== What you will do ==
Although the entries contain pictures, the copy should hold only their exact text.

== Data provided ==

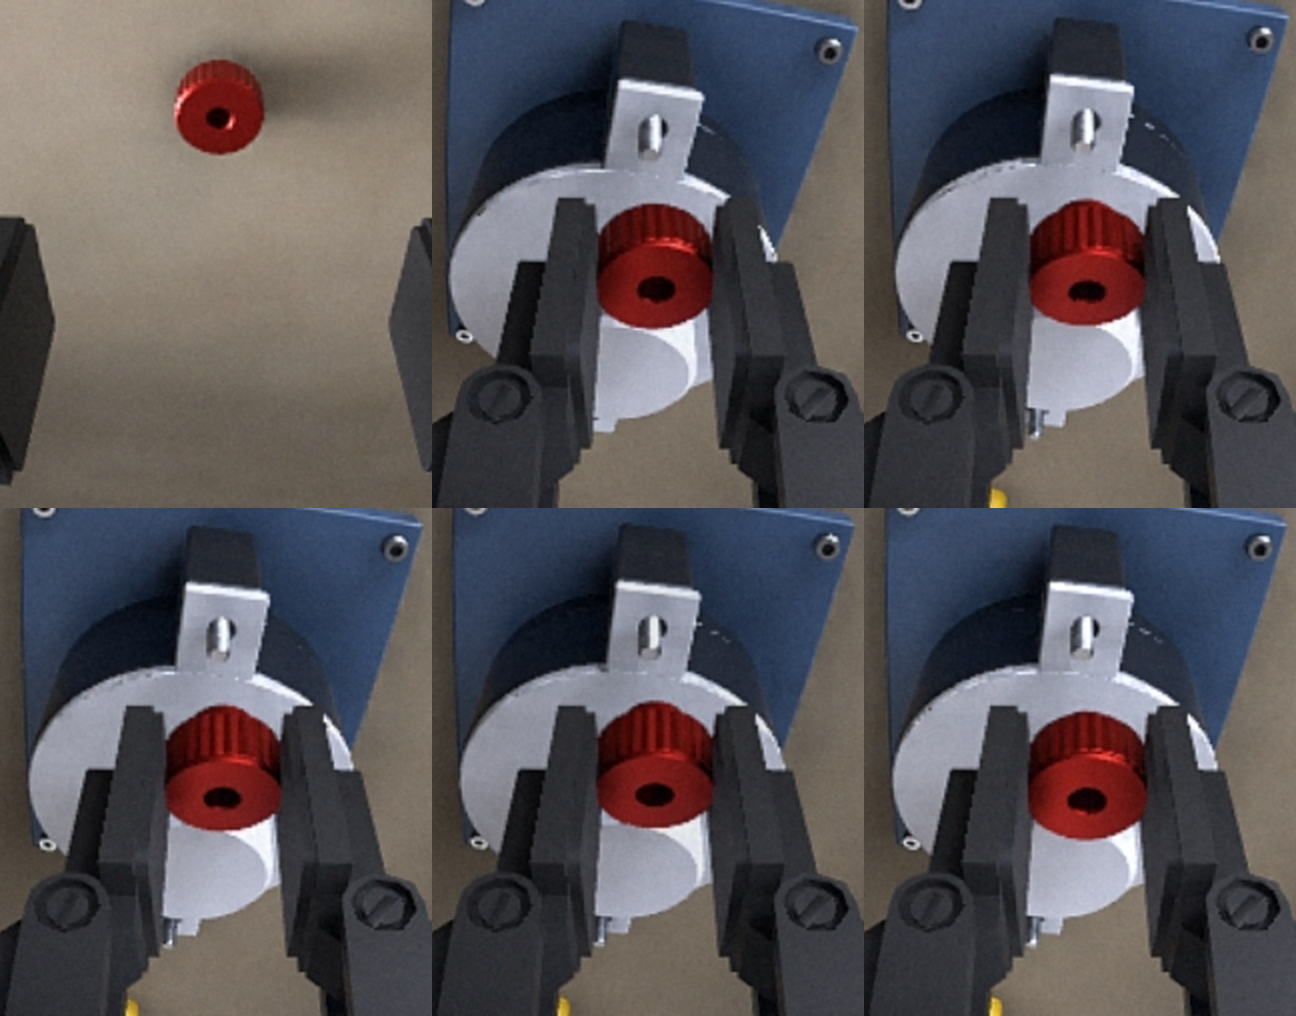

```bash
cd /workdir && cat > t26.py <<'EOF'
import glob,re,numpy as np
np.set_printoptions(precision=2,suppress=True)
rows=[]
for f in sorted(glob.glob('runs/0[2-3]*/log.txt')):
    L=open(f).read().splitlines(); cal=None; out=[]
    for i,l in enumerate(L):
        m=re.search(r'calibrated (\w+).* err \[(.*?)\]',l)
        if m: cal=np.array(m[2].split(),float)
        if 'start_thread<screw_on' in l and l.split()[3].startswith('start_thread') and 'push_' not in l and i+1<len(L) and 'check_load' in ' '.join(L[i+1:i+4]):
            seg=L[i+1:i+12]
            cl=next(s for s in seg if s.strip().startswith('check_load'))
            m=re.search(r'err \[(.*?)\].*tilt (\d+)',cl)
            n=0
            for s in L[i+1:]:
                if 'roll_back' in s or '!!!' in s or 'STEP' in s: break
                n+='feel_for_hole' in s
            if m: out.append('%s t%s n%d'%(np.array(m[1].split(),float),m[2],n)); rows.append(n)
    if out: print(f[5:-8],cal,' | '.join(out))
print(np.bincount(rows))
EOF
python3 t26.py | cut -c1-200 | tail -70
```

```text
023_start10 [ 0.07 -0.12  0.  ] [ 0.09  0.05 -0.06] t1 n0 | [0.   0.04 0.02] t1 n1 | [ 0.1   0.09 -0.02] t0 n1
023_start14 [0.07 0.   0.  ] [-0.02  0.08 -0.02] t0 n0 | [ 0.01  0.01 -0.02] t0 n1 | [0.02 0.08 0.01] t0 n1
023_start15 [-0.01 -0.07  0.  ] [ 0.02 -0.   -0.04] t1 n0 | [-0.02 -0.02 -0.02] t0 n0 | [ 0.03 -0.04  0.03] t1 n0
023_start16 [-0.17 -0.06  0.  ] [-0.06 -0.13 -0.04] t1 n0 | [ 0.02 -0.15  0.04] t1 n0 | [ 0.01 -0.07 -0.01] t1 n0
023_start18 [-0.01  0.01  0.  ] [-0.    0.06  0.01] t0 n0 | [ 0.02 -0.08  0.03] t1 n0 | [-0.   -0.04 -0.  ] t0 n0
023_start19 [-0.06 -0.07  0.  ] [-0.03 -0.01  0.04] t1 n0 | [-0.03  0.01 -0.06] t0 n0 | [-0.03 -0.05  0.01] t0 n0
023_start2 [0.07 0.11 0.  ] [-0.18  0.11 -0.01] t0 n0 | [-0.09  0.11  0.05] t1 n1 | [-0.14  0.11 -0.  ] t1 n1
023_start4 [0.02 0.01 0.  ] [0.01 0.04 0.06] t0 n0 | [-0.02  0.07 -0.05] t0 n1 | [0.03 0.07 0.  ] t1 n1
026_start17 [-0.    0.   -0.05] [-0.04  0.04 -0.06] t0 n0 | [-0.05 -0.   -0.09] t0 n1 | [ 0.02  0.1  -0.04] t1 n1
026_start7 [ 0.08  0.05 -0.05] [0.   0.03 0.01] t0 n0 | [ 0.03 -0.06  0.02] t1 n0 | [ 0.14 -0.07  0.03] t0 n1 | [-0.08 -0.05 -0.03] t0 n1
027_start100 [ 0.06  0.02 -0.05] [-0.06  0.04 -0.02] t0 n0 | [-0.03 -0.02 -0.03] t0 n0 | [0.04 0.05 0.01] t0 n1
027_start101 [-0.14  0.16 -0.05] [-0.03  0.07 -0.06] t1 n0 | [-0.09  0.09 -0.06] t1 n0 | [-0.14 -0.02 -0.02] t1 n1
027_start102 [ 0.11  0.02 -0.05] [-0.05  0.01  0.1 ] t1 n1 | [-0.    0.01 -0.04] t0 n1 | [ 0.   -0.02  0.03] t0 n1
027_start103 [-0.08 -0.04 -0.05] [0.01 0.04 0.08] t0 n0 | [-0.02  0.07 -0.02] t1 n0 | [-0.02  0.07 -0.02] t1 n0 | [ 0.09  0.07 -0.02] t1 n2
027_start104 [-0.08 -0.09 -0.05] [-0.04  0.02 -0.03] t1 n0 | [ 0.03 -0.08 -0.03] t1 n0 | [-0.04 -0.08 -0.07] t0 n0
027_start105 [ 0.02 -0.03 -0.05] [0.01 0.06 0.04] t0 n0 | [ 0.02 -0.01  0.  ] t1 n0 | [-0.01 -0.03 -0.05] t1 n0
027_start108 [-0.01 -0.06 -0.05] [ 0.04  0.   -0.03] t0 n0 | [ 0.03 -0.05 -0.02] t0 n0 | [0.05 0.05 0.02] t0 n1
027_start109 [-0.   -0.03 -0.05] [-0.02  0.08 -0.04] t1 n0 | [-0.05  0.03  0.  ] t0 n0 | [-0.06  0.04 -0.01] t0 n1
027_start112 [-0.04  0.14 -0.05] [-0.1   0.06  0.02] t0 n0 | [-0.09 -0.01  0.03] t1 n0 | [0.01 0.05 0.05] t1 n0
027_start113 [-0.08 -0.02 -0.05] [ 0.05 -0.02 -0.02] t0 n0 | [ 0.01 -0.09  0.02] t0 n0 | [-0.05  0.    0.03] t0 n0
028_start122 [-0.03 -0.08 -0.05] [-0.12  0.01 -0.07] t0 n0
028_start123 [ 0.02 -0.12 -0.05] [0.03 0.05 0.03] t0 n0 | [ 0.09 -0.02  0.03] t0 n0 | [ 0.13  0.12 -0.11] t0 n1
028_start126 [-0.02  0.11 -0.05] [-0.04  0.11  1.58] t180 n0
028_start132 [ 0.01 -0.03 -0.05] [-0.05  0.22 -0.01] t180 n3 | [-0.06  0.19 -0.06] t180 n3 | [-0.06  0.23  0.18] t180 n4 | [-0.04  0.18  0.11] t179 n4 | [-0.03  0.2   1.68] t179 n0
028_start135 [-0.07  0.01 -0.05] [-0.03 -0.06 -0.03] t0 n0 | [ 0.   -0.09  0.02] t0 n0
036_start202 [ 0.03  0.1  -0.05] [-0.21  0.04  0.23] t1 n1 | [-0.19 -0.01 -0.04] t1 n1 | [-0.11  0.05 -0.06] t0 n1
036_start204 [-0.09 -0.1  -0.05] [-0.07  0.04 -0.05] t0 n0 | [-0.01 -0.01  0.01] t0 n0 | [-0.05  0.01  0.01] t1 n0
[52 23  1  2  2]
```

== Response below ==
```bash
cd /workdir && cat > t26.py <<'EOF'
import glob,re,numpy as np
np.set_printoptions(precision=2,suppress=True)
rows=[]
for f in sorted(glob.glob('runs/0[2-3]*/log.txt')):
    L=open(f).read().splitlines(); cal=None; out=[]
    for i,l in enumerate(L):
        m=re.search(r'calibrated (\w+).* err \[(.*?)\]',l)
        if m: cal=np.array(m[2].split(),float)
        if 'start_thread<screw_on' in l and l.split()[3].startswith('start_thread') and 'push_' not in l and i+1<len(L) and 'check_load' in ' '.join(L[i+1:i+4]):
            seg=L[i+1:i+12]
            cl=next(s for s in seg if s.strip().startswith('check_load'))
            m=re.search(r'err \[(.*?)\].*tilt (\d+)',cl)
            n=0
            for s in L[i+1:]:
                if 'roll_back' in s or '!!!' in s or 'STEP' in s: break
                n+='feel_for_hole' in s
            if m: out.append('%s t%s n%d'%(np.array(m[1].split(),float),m[2],n)); rows.append(n)
    if out: print(f[5:-8],cal,' | '.join(out))
print(np.bincount(rows))
EOF
python3 t26.py | cut -c1-200 | tail -70
```

```text
023_start10 [ 0.07 -0.12  0.  ] [ 0.09  0.05 -0.06] t1 n0 | [0.   0.04 0.02] t1 n1 | [ 0.1   0.09 -0.02] t0 n1
023_start14 [0.07 0.   0.  ] [-0.02  0.08 -0.02] t0 n0 | [ 0.01  0.01 -0.02] t0 n1 | [0.02 0.08 0.01] t0 n1
023_start15 [-0.01 -0.07  0.  ] [ 0.02 -0.   -0.04] t1 n0 | [-0.02 -0.02 -0.02] t0 n0 | [ 0.03 -0.04  0.03] t1 n0
023_start16 [-0.17 -0.06  0.  ] [-0.06 -0.13 -0.04] t1 n0 | [ 0.02 -0.15  0.04] t1 n0 | [ 0.01 -0.07 -0.01] t1 n0
023_start18 [-0.01  0.01  0.  ] [-0.    0.06  0.01] t0 n0 | [ 0.02 -0.08  0.03] t1 n0 | [-0.   -0.04 -0.  ] t0 n0
023_start19 [-0.06 -0.07  0.  ] [-0.03 -0.01  0.04] t1 n0 | [-0.03  0.01 -0.06] t0 n0 | [-0.03 -0.05  0.01] t0 n0
023_start2 [0.07 0.11 0.  ] [-0.18  0.11 -0.01] t0 n0 | [-0.09  0.11  0.05] t1 n1 | [-0.14  0.11 -0.  ] t1 n1
023_start4 [0.02 0.01 0.  ] [0.01 0.04 0.06] t0 n0 | [-0.02  0.07 -0.05] t0 n1 | [0.03 0.07 0.  ] t1 n1
026_start17 [-0.    0.   -0.05] [-0.04  0.04 -0.06] t0 n0 | [-0.05 -0.   -0.09] t0 n1 | [ 0.02  0.1  -0.04] t1 n1
026_start7 [ 0.08  0.05 -0.05] [0.   0.03 0.01] t0 n0 | [ 0.03 -0.06  0.02] t1 n0 | [ 0.14 -0.07  0.03] t0 n1 | [-0.08 -0.05 -0.03] t0 n1
027_start100 [ 0.06  0.02 -0.05] [-0.06  0.04 -0.02] t0 n0 | [-0.03 -0.02 -0.03] t0 n0 | [0.04 0.05 0.01] t0 n1
027_start101 [-0.14  0.16 -0.05] [-0.03  0.07 -0.06] t1 n0 | [-0.09  0.09 -0.06] t1 n0 | [-0.14 -0.02 -0.02] t1 n1
027_start102 [ 0.11  0.02 -0.05] [-0.05  0.01  0.1 ] t1 n1 | [-0.    0.01 -0.04] t0 n1 | [ 0.   -0.02  0.03] t0 n1
027_start103 [-0.08 -0.04 -0.05] [0.01 0.04 0.08] t0 n0 | [-0.02  0.07 -0.02] t1 n0 | [-0.02  0.07 -0.02] t1 n0 | [ 0.09  0.07 -0.02] t1 n2
027_start104 [-0.08 -0.09 -0.05] [-0.04  0.02 -0.03] t1 n0 | [ 0.03 -0.08 -0.03] t1 n0 | [-0.04 -0.08 -0.07] t0 n0
027_start105 [ 0.02 -0.03 -0.05] [0.01 0.06 0.04] t0 n0 | [ 0.02 -0.01  0.  ] t1 n0 | [-0.01 -0.03 -0.05] t1 n0
027_start108 [-0.01 -0.06 -0.05] [ 0.04  0.   -0.03] t0 n0 | [ 0.03 -0.05 -0.02] t0 n0 | [0.05 0.05 0.02] t0 n1
027_start109 [-0.   -0.03 -0.05] [-0.02  0.08 -0.04] t1 n0 | [-0.05  0.03  0.  ] t0 n0 | [-0.06  0.04 -0.01] t0 n1
027_start112 [-0.04  0.14 -0.05] [-0.1   0.06  0.02] t0 n0 | [-0.09 -0.01  0.03] t1 n0 | [0.01 0.05 0.05] t1 n0
027_start113 [-0.08 -0.02 -0.05] [ 0.05 -0.02 -0.02] t0 n0 | [ 0.01 -0.09  0.02] t0 n0 | [-0.05  0.    0.03] t0 n0
028_start122 [-0.03 -0.08 -0.05] [-0.12  0.01 -0.07] t0 n0
028_start123 [ 0.02 -0.12 -0.05] [0.03 0.05 0.03] t0 n0 | [ 0.09 -0.02  0.03] t0 n0 | [ 0.13  0.12 -0.11] t0 n1
028_start126 [-0.02  0.11 -0.05] [-0.04  0.11  1.58] t180 n0
028_start132 [ 0.01 -0.03 -0.05] [-0.05  0.22 -0.01] t180 n3 | [-0.06  0.19 -0.06] t180 n3 | [-0.06  0.23  0.18] t180 n4 | [-0.04  0.18  0.11] t179 n4 | [-0.03  0.2   1.68] t179 n0
028_start135 [-0.07  0.01 -0.05] [-0.03 -0.06 -0.03] t0 n0 | [ 0.   -0.09  0.02] t0 n0
036_start202 [ 0.03  0.1  -0.05] [-0.21  0.04  0.23] t1 n1 | [-0.19 -0.01 -0.04] t1 n1 | [-0.11  0.05 -0.06] t0 n1
036_start204 [-0.09 -0.1  -0.05] [-0.07  0.04 -0.05] t0 n0 | [-0.01 -0.01  0.01] t0 n0 | [-0.05  0.01  0.01] t1 n0
[52 23  1  2  2]
```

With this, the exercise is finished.